Минут за двадцать до окончания эфира в студию влетела Алена. Преображенцев сдернул наушники:
– Что?!
Она покачала головой. Никаких новостей – из тех, что он ждал, – хотя к поискам подключились военные. Впрочем, толку от них мало – где искать? Город обшарили от чердаков до подвалов, а дальше?..
– Там к тебе пришли. Точней, приехали. Ты бы спустился.
– Кто приехал?
Алена взглянула на него:
– Родственники. Из тундры. Хотя, может, они тебе и не родственники.
У Олега Преображенцева похолодел затылок. Если к нему пришли люди из тундры, значит, знают об… охоте. Пришли предупредить или сообщить что-то.
Он быстро расставил метки, выбирая и рассчитывая по времени песни – чтобы эфир докатился до финала без него.
– Попрощаться за тебя? – предложила Алена.
– Как хочешь. – Ему стало все равно.
– Олег, – окликнула она, когда он был уже у двери, над которой полыхала надпись «Микрофон включен». – Если они что-то знают… и тебе скажут, позвони сразу же. Ладно?
Он кивнул.
– Ромка внизу, – сообщил попавшийся в коридоре Шахов. – Слушай, а кто это? И чего их принесло в пургу?
Преображенцев напялил куртку и бегом бросился вниз по широкой и тихой лестнице, напоминавшей такую же на речном вокзале. Привычный, цивилизованный, «радийный» мир остался позади.
Ни черта не помогла цивилизация. Спасовала. Не справилась.
И вместе с ней спасовал и не справился он, Олег Преображенцев.
Возле подъезда «Пурги» в синем свете уличного фонаря стояла нарта, запряженная восемью собаками. Девятая лайка, запасная, была пристегнута прямо к нарте, а не к главному потягу – значит, упряжка пришла издалека. Собаки стояли и сидели спокойно, только жмурились от ветра, выставив вперед короткие мохнатые уши, чтоб не попадал снег. Возле нарты топтались Ромка Литвиненко и невысокий человек в капоре, отороченном росомашьим мехом, который, как известно, не индевеет даже в самый жестокий мороз.
– Тебя спрашивает! – сквозь метель прокричал Ромка.
– Ты Олег? – Невысокий, отороченный мехом, голоса не повышал, но говорил как-то так, что все было слышно. Вой метели не заглушал его.
– Я Олег. А ты?
– Нутэвэкэт, – представился человек. – Я из Инчоуна.
– Ръапыныл? Какие новости?
Человек помедлил, как бы размышляя, удивляться ему или нет, а потом все же удивился:
– Ты говоришь на чукотском?
– Немного.
– Луораветлан?
Он произнес это еще сложнее – «лыгъораветлан».

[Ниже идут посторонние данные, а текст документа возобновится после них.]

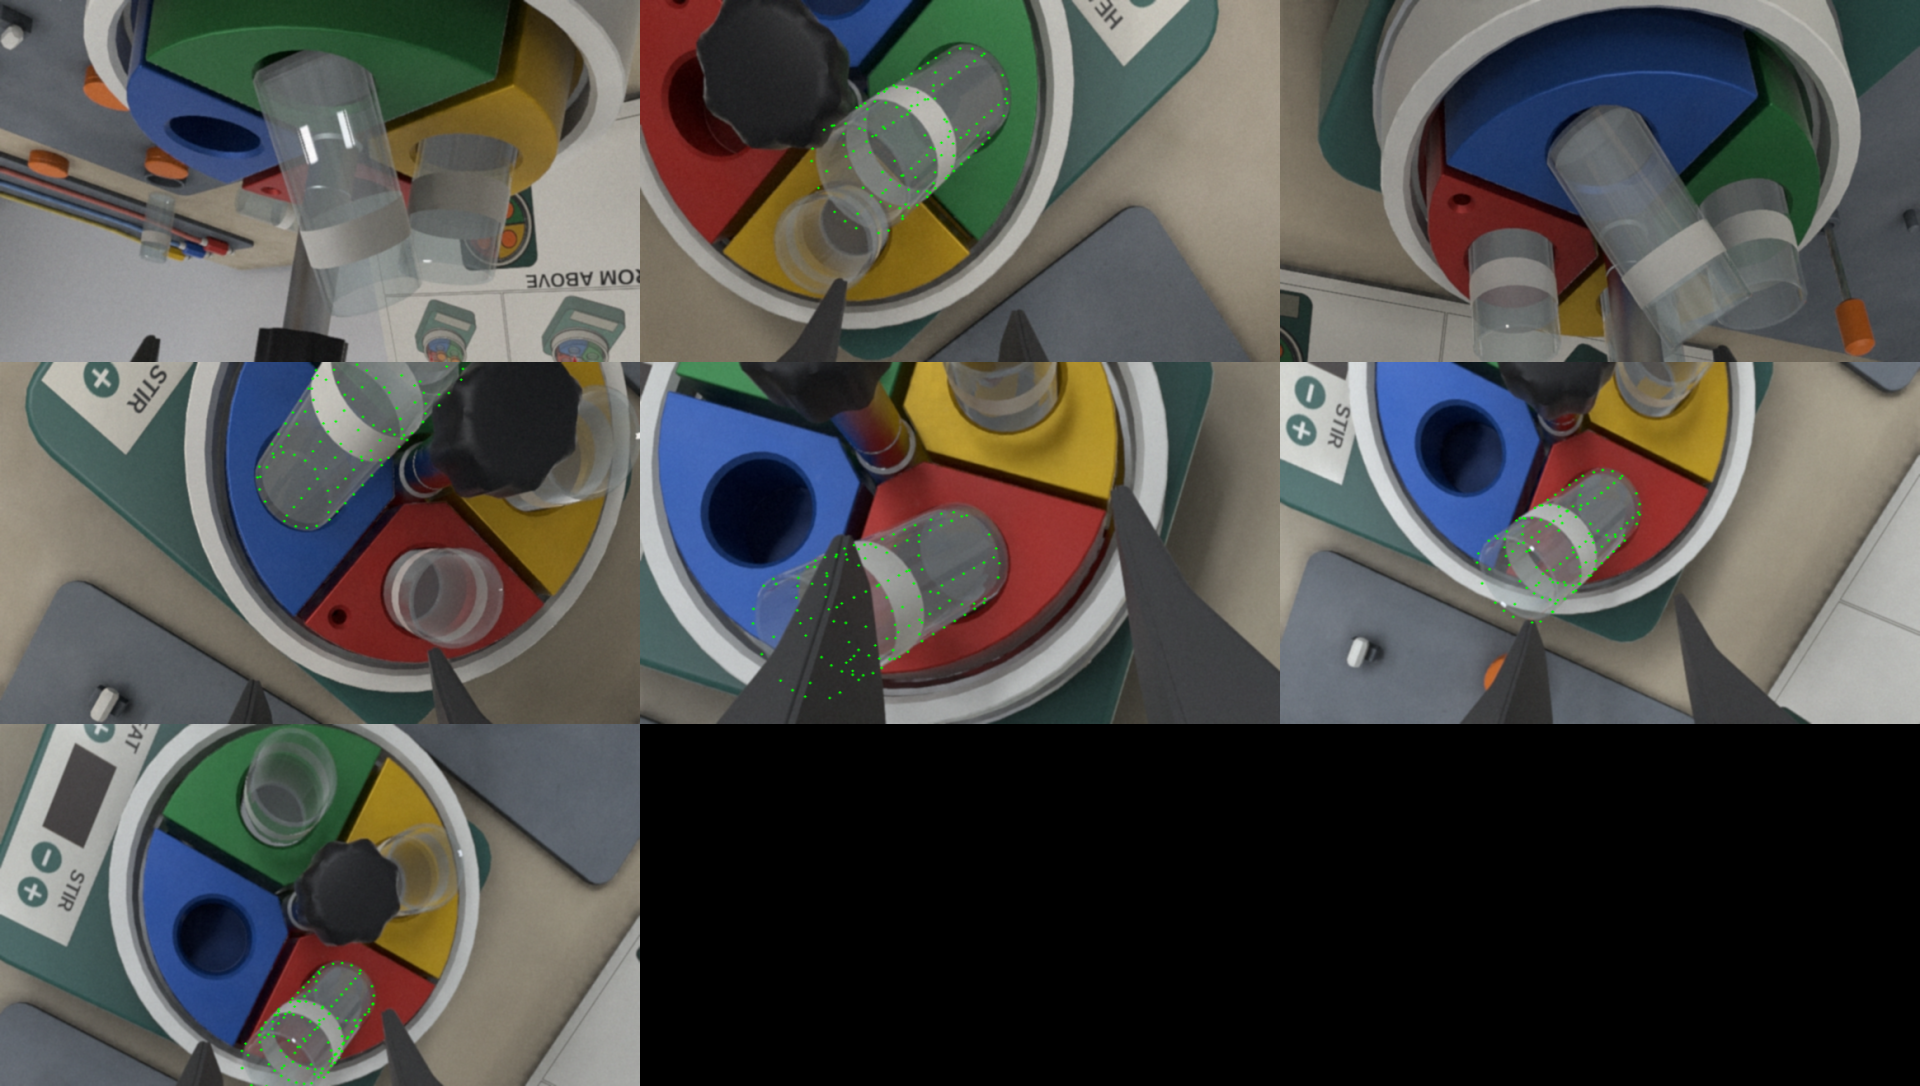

Олег знал, что по чукотским законам «луораветлан» – истинный, настоящий человек, в отличие от ненастоящего, пришлого, чужеродного, которого обозначали словом «тангитан». Все, кто приходил с Запада, назывались «тангитанами», и это было не слишком… лестное поименование. Для эскимосов, ламутов, коряков, эвенов существовали другие слова, обозначающие их близость к «луораветланам», истинным людям. Точно так же, как чукотский язык считался единственно правильным и достойным выражать сколько-нибудь человеческие мысли. Все остальные языки не в счет, хотя на них тоже вполне можно объясняться.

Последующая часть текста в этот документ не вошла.